数を増やす幼老複合施設とは

幼老複合施設という形の介護施設が今、数を増やしています。これまでの介護施設では、高齢者が好きなことをして過ごせるように、介護士がその生活をサポートすることが主流でした。しかしそれでは高齢者が普段の生活の中で自ら行動しなければならない活動が減ってしまいます。生活が楽になるといえば聞こえはいいですが、それはつまり活動できはない生活となってしまい、認知機能の維持などには貢献できず、高齢者たちの身も心もさらに老け込んでしまいかねません。

幼老複合施設では、そんな老人ホームと幼稚園をひとつの施設に作ります。幼児という存在が身近にいることで、高齢者の側にも世話をする側に回ってもらうことが目的であり、子供達の世話や昔ながらの遊びを教えるなどの機会を経て、いきいきと活動的になってもらうことが期待されているのです。四六時中子供達と一緒にいるわけではなく、決まった遊びの時間のみ子供達とふれあい、それ以外の時間はお風呂に入ったり、好きなことをして過ごすことになります。その生活のメリハリや曜日感覚を保つことも、認知機能の維持や改善に効果があると考えられているのです。

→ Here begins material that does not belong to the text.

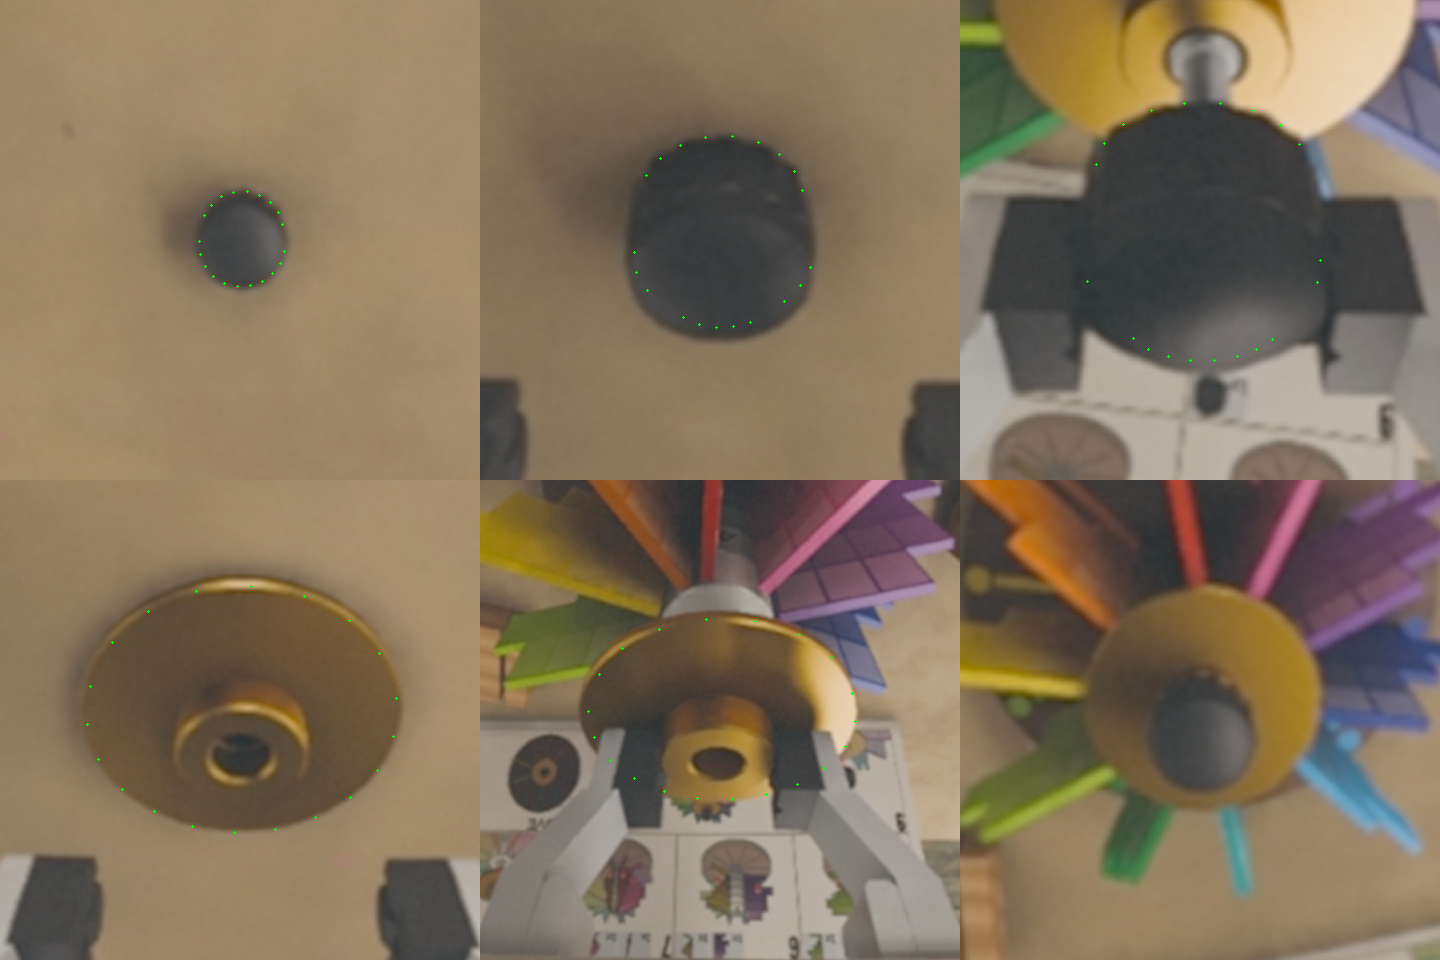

幼児の側にもメリットがあります。近年、核家族化が進行して、お年寄りと交流することが少なくなった子供達も多く、お年寄りとふれあうことに馴れていない子もいます。そんな子供達にもお年寄りとふれあい、馴れることで、人見知りを改善させたり、見知らぬ立場の人たちと上手くコミュニケーションをする能力を身につけていくきっかけにもなります。